There’s a split second left, and Holly chooses.

“I’m in here,” she calls. “I’m okay.” She leaves the feather where it is. She doesn’t want to touch it. But she puts the address and the photo in her pocket as Christopher rushes into the room.

“I’m fine,” she says again. “I think it was . . . a prank. Jack trying to get back at me.”

Somewhere outside, a rooster crows.





Chapter Thirty-Three



Tell me again,” Christopher says for the umpteenth time, his voice unnaturally patient. Holly has to take a deep breath, has to will her body to be still, so she can match his tone. She exhales as forcefully as she dares.

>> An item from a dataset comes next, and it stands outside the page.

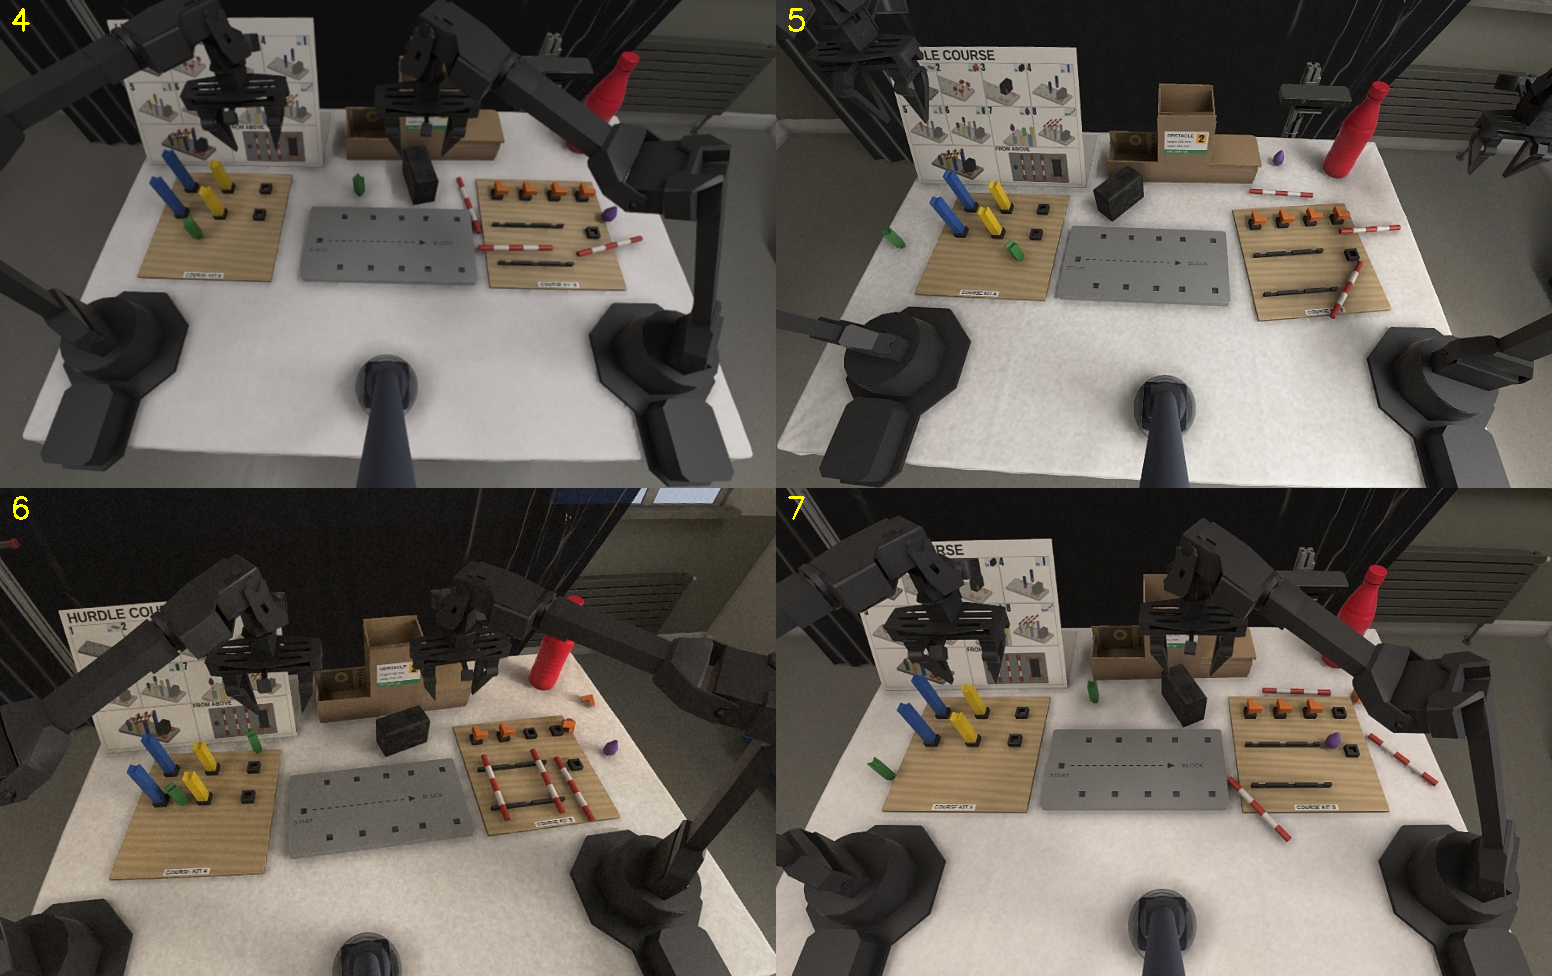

“A prank,” she says. “A stupid prank. Jack’s been pushing for more independence for months, and he decided to take the chance while I was away to seize it.”

Even to her own ears, it sounds pathetic. How much worse must it sound to Christopher? It’s a terrible story, but the best she was able to come up with in the seconds she had. Even so, Christopher insisted on searching every corner of the dismal flat, and the only thing Holly can thank her stars for at the moment is how very small the place is. She needs to get to that address as fast as she can. But when the inside turned up nothing, Christopher moved on to the yard, where he found enough rusty cans and bottles to start his own junkyard but nothing else.

And still he wouldn’t leave. He insisted they look through the bedroom again, that she show him exactly where she found the phone, as if knowing would somehow miraculously make Jack appear. Now he stands, arms crossed, blocking the bedroom door. With his black motorcycle boots, leather jacket, and smudge of dirt under his eye from crawling about in the yard, he looks like a modern pirate. An angry, obstinate pirate. It reminds her of how little she knows him, how trusting him could be dangerous. Of who he could be, and not just in his dreams.